ただそれはそれとして何を言い返しても面倒臭いとこの一晩で思い知っているので、真面目な顔を作って頷いたのだった。
「よし、ではここで出来ることはもうありませんね。
次に行きましょう、マリア」
「え? 無事だと確認できたのですから、寝たほうがいいのでは?」
「そんな暇はありません。セージさんが闘技場入りした時にくつろげるよう待合室を整えて、あとはやはり正しい情報を広めなければいけませんね。

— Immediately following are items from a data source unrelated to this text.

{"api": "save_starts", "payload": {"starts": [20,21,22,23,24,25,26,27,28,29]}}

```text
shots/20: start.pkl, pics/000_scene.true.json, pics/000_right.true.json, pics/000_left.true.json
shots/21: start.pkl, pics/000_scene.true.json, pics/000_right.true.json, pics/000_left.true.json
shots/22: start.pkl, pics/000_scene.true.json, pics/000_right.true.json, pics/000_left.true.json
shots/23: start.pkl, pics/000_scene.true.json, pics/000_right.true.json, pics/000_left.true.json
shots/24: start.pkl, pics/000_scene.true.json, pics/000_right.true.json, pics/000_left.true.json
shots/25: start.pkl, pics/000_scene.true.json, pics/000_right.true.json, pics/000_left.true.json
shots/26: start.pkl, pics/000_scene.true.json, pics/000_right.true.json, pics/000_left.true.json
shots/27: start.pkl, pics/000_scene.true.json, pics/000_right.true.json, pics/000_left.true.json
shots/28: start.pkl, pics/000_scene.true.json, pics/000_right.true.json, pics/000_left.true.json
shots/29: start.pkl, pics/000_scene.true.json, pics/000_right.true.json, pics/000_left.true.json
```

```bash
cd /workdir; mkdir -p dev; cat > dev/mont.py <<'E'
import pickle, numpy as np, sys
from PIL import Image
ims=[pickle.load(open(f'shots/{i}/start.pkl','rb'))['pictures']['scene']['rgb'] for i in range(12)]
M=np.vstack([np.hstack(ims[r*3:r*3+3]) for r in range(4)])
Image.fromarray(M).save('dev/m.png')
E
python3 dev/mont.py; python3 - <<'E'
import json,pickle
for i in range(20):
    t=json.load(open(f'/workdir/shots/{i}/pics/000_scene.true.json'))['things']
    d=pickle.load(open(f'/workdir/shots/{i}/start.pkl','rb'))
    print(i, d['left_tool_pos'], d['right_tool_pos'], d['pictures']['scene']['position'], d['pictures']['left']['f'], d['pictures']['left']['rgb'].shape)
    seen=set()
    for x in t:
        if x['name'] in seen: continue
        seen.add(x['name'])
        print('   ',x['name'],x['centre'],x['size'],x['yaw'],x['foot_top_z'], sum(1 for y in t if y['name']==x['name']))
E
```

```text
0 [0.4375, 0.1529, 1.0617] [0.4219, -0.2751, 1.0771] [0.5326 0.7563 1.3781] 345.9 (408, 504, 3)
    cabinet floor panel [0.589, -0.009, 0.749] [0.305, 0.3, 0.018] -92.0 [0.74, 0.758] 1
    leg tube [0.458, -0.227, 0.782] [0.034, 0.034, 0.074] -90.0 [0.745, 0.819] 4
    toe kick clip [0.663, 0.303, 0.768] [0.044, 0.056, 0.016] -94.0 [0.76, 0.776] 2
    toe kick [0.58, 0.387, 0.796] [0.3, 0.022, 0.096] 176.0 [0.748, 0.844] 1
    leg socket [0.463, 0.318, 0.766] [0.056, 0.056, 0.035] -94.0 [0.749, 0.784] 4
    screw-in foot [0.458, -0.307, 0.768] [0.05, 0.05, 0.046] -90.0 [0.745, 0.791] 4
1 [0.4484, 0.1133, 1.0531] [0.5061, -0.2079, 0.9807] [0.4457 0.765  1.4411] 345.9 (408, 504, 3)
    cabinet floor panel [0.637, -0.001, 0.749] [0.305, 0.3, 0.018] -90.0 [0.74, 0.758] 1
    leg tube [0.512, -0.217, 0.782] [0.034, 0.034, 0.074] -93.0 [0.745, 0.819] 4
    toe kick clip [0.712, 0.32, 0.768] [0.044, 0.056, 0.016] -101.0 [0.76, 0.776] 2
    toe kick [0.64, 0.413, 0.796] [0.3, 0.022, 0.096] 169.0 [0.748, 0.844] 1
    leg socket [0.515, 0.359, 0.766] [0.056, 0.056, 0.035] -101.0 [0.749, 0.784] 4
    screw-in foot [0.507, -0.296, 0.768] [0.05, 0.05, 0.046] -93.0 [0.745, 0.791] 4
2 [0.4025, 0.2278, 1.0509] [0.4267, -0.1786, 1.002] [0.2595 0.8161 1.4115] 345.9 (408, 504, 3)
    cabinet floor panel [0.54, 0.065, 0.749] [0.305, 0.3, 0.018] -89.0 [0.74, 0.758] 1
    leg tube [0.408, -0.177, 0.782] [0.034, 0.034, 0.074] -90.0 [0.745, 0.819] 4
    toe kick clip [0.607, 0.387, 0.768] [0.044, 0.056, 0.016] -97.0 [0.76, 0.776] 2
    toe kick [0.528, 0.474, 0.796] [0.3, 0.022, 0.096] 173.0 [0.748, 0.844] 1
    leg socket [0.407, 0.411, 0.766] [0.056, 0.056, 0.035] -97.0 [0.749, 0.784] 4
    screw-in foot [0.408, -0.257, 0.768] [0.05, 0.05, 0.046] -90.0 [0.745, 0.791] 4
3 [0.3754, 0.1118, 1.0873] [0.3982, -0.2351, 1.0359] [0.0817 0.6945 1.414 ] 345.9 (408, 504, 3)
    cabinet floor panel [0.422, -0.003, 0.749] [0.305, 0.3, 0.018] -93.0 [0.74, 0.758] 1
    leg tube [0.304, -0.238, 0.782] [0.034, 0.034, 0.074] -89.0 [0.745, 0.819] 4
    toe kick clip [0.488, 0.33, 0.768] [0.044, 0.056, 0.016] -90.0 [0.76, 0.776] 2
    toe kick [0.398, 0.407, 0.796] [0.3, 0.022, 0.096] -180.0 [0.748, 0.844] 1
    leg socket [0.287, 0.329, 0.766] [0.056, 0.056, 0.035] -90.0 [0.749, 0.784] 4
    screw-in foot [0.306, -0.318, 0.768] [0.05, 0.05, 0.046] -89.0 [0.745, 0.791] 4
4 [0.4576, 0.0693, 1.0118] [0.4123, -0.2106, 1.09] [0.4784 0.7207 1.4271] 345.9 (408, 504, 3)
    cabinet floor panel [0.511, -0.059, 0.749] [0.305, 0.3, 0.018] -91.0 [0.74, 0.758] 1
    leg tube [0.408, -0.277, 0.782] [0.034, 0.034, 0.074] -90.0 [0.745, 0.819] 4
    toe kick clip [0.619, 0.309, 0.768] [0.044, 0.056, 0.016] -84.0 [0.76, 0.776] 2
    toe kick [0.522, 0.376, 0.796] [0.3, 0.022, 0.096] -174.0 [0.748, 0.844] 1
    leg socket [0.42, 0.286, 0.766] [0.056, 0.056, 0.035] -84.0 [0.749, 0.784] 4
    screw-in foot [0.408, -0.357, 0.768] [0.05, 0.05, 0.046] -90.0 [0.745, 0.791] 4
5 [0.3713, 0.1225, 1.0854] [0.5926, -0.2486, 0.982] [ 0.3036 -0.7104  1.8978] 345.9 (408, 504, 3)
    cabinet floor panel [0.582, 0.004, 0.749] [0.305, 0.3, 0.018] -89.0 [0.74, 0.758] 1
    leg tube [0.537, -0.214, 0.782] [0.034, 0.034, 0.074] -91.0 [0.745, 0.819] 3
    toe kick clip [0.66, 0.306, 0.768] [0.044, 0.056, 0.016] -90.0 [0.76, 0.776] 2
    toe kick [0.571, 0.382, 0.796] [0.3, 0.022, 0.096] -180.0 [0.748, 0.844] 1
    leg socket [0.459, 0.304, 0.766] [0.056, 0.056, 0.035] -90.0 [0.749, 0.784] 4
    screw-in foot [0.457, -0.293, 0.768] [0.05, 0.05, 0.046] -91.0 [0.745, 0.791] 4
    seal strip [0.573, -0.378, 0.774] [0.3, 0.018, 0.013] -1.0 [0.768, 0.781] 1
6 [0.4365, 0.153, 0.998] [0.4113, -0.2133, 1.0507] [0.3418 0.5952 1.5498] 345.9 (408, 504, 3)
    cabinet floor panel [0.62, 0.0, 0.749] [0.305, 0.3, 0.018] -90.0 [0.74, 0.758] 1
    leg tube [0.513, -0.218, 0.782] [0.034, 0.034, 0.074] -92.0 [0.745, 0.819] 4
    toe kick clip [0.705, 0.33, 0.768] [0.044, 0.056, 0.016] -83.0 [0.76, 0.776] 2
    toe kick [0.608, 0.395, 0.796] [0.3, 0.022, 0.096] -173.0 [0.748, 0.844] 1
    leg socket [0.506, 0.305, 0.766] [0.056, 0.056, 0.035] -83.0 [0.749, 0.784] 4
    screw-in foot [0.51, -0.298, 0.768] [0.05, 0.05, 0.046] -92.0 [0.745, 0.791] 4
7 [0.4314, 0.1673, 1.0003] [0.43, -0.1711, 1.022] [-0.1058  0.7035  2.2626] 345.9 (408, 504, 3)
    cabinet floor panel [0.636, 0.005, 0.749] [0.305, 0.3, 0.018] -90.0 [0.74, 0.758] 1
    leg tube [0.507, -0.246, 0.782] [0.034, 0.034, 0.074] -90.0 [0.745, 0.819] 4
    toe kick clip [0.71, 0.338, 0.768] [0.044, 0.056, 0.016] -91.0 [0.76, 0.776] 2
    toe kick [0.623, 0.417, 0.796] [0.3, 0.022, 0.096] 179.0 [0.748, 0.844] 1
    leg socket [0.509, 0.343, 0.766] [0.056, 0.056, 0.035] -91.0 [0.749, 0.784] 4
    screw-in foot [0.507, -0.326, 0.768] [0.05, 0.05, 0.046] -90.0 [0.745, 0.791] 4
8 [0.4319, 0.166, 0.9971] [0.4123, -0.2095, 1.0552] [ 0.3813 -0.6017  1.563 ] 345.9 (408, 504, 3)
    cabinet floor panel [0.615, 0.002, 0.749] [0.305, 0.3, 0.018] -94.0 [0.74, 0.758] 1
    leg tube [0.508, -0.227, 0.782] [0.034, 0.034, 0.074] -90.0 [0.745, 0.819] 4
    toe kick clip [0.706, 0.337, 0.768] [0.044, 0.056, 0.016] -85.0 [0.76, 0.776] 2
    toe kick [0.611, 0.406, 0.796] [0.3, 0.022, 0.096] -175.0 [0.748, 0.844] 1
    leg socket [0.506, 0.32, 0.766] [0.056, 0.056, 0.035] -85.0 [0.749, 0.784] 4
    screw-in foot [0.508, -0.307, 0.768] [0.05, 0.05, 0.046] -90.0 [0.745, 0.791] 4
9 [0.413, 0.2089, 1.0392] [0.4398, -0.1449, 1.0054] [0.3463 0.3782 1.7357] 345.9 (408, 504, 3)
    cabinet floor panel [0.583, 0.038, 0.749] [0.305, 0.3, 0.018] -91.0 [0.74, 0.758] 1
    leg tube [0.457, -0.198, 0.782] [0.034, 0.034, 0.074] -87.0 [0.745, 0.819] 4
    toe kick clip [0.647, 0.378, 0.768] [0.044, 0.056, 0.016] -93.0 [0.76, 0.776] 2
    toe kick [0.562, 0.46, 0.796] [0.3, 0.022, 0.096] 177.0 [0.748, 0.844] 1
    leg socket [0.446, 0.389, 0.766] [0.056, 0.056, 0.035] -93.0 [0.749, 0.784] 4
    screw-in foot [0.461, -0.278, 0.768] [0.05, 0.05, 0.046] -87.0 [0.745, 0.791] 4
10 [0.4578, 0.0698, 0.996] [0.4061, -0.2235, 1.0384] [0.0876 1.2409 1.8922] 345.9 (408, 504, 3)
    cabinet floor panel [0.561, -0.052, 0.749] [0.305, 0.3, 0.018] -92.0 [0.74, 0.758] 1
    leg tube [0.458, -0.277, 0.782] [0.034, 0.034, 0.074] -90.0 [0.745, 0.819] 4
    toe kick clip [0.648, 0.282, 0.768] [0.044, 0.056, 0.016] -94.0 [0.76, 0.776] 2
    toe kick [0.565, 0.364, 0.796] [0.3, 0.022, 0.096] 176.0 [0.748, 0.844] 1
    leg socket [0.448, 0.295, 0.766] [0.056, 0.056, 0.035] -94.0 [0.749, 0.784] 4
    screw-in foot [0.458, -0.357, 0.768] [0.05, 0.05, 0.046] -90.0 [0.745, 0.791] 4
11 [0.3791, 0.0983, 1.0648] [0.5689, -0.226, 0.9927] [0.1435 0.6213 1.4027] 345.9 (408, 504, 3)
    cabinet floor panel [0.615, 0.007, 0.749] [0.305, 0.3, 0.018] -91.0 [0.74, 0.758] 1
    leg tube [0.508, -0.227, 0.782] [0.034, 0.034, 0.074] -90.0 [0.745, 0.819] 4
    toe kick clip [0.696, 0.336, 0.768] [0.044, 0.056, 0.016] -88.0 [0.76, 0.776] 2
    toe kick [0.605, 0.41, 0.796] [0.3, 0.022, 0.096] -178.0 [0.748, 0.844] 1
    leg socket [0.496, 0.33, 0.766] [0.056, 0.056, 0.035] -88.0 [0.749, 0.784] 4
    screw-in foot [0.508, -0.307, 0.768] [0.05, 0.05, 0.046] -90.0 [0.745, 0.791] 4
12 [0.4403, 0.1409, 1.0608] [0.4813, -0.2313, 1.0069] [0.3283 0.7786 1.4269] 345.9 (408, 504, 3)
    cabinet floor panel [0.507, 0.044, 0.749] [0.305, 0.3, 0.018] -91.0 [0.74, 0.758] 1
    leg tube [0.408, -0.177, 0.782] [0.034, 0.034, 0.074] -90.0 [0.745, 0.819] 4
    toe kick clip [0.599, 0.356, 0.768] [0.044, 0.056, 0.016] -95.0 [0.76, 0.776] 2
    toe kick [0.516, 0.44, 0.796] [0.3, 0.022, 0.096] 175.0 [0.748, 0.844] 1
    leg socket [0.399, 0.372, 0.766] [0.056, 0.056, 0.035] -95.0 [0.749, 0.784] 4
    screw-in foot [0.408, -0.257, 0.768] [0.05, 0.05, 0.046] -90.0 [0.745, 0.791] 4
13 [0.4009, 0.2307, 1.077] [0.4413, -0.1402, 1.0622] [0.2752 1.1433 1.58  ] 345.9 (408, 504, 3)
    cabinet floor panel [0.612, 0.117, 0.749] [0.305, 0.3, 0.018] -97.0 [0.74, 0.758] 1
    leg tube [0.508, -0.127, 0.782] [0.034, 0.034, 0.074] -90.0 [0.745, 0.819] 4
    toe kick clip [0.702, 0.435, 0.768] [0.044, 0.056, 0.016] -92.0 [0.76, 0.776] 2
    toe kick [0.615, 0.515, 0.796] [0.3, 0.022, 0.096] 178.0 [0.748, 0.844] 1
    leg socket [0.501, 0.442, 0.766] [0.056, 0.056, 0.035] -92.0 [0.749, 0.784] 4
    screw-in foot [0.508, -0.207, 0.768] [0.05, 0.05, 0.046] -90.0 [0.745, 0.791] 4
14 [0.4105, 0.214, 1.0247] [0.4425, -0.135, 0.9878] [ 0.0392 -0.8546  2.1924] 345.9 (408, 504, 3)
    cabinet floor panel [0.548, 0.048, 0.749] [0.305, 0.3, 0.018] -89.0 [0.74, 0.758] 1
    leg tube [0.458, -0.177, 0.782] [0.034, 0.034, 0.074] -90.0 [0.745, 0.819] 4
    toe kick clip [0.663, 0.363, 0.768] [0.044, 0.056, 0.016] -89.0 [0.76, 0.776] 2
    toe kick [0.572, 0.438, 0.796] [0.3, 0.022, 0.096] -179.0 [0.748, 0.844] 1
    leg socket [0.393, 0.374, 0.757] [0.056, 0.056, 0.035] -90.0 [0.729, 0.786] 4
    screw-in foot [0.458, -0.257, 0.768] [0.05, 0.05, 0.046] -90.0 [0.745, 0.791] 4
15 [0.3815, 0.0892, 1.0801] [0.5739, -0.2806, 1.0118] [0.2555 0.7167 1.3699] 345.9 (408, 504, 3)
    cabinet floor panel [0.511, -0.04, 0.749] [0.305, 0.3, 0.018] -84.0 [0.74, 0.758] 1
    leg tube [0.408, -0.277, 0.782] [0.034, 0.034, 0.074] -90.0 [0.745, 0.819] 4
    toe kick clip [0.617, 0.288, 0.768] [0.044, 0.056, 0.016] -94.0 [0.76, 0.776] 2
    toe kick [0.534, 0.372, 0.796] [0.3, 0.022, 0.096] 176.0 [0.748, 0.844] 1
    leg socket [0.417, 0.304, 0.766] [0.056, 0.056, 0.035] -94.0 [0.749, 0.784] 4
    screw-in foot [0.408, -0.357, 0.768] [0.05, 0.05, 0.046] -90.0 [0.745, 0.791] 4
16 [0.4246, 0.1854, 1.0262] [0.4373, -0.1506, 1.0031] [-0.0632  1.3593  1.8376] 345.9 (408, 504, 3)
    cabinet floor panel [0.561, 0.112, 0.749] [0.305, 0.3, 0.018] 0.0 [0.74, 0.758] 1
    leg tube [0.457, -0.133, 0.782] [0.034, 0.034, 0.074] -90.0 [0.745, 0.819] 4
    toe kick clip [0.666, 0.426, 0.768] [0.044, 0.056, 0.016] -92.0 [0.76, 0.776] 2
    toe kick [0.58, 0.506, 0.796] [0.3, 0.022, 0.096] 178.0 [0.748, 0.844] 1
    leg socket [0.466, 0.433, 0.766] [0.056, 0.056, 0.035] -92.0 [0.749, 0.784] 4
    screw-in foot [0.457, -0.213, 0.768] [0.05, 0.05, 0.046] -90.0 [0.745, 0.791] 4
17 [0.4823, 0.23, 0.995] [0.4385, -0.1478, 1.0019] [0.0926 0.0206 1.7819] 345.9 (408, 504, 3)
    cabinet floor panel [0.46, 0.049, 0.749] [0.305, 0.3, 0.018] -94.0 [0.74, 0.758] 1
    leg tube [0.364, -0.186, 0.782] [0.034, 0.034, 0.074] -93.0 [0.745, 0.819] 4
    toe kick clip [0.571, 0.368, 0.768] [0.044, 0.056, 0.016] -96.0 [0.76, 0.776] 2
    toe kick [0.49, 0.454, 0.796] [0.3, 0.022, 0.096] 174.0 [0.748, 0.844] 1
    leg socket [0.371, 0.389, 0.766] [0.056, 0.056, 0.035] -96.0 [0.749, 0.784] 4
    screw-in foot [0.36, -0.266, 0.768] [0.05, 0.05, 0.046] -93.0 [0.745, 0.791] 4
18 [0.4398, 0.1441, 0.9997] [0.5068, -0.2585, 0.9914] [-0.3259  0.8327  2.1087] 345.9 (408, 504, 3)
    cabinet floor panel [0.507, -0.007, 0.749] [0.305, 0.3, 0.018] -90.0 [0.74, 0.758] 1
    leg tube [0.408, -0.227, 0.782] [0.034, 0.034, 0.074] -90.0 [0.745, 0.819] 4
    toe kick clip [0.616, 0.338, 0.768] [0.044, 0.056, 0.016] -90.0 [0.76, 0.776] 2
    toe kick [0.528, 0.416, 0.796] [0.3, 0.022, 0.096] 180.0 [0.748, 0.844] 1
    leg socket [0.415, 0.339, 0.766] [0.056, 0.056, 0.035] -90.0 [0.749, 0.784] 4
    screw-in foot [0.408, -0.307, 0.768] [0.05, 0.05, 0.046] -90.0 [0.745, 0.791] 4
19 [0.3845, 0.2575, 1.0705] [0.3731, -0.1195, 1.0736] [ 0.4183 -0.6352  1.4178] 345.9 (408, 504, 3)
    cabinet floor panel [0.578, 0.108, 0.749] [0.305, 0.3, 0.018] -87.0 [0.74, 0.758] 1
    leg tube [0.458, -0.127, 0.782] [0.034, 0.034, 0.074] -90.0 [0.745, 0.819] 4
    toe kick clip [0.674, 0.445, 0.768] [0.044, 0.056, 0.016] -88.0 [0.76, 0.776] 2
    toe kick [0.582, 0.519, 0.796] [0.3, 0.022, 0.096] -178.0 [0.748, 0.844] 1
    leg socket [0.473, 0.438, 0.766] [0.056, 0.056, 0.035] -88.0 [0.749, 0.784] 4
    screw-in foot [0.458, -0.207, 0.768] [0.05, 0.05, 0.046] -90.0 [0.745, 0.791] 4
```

おそらくあの理事長も動いているでしょうが、号外の手配を……いえ、それではあからさますぎて逆効果ですね。
ええ、やはりファンクラブ経由で情報を発信しましょう」
ふふふと、シエスタは不敵に笑った。
先日のライムとの試合をシエスタは見ていない。
だが何が起きたかは聞き及んでいたし、その際の一般観戦客が見せた恐怖も聞き及んでいた。
彼らの気持ちが、シエスタには良く分かる。
いつの日か、喧嘩の邪魔をした、ただそれだけの理由でセージがマリアを殺そうとしたことがあった。
守護都市の人間は暴力の行使に思い切りが良すぎる。
平和に暮らしていると縁のない凄惨な真似も躊躇なく行う。
そして彼らの持つ力は同じ人間のものとは思えない。
みんな最初から知っているそれを、肌で実感したのだろう。
シエスタには彼らの恐怖が良く分かる。
その上で、セージの素晴らしさを彼女はよく知っている。
その素晴らしさを無知な人たちに教え広めるのは、自分の責務だと信じていた。
「決勝前夜に、親しい人のために山賊退治。
セージさんの人気はもっともっと上がりますよ」
シエスタはなんだかやばいぐらいにハイテンションで意気込みを表明した。
マリアはその延髄に手刀を叩きこんだ。
シエスタは失神し、倒れるところをマリアが抱き留める。
「おっと、年甲斐もなく徹夜をしたので気を失ってしまいましたね。
ゆっくり休ませようと思います。
それでは騎士の皆様、お騒がせしました」
シエスタを抱えたマリアが優雅に一礼して、騎士はありがとうございましたと返礼をした。